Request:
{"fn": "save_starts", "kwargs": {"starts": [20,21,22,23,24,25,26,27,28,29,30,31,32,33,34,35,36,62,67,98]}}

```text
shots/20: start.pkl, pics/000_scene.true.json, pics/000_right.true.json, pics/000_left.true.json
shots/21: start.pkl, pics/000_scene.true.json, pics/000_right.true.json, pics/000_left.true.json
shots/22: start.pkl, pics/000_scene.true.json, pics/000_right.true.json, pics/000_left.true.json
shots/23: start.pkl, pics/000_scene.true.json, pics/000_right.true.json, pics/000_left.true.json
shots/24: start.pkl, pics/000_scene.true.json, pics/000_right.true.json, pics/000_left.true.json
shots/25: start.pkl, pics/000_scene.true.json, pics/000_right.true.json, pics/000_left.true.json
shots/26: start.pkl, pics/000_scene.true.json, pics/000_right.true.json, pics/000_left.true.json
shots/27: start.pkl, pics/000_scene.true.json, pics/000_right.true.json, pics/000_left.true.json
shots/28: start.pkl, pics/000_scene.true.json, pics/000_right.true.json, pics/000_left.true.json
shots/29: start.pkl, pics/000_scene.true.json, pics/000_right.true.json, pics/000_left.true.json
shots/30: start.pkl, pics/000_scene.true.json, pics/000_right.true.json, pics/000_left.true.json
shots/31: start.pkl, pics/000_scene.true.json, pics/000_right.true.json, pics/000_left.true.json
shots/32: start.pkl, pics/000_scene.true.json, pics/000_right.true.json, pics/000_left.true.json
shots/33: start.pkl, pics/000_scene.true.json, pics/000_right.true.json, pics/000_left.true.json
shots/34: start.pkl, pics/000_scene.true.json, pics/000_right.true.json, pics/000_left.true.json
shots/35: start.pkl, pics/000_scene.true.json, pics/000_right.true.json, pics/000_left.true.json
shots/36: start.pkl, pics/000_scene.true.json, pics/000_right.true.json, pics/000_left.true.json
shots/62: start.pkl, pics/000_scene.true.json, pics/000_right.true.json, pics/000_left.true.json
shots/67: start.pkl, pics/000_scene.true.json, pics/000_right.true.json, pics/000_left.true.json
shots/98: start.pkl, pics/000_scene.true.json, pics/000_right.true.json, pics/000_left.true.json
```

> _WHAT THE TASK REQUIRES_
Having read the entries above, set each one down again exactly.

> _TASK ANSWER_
Request:
{"fn": "save_starts", "kwargs": {"starts": [20,21,22,23,24,25,26,27,28,29,30,31,32,33,34,35,36,62,67,98]}}

```text
shots/20: start.pkl, pics/000_scene.true.json, pics/000_right.true.json, pics/000_left.true.json
shots/21: start.pkl, pics/000_scene.true.json, pics/000_right.true.json, pics/000_left.true.json
shots/22: start.pkl, pics/000_scene.true.json, pics/000_right.true.json, pics/000_left.true.json
shots/23: start.pkl, pics/000_scene.true.json, pics/000_right.true.json, pics/000_left.true.json
shots/24: start.pkl, pics/000_scene.true.json, pics/000_right.true.json, pics/000_left.true.json
shots/25: start.pkl, pics/000_scene.true.json, pics/000_right.true.json, pics/000_left.true.json
shots/26: start.pkl, pics/000_scene.true.json, pics/000_right.true.json, pics/000_left.true.json
shots/27: start.pkl, pics/000_scene.true.json, pics/000_right.true.json, pics/000_left.true.json
shots/28: start.pkl, pics/000_scene.true.json, pics/000_right.true.json, pics/000_left.true.json
shots/29: start.pkl, pics/000_scene.true.json, pics/000_right.true.json, pics/000_left.true.json
shots/30: start.pkl, pics/000_scene.true.json, pics/000_right.true.json, pics/000_left.true.json
shots/31: start.pkl, pics/000_scene.true.json, pics/000_right.true.json, pics/000_left.true.json
shots/32: start.pkl, pics/000_scene.true.json, pics/000_right.true.json, pics/000_left.true.json
shots/33: start.pkl, pics/000_scene.true.json, pics/000_right.true.json, pics/000_left.true.json
shots/34: start.pkl, pics/000_scene.true.json, pics/000_right.true.json, pics/000_left.true.json
shots/35: start.pkl, pics/000_scene.true.json, pics/000_right.true.json, pics/000_left.true.json
shots/36: start.pkl, pics/000_scene.true.json, pics/000_right.true.json, pics/000_left.true.json
shots/62: start.pkl, pics/000_scene.true.json, pics/000_right.true.json, pics/000_left.true.json
shots/67: start.pkl, pics/000_scene.true.json, pics/000_right.true.json, pics/000_left.true.json
shots/98: start.pkl, pics/000_scene.true.json, pics/000_right.true.json, pics/000_left.true.json
```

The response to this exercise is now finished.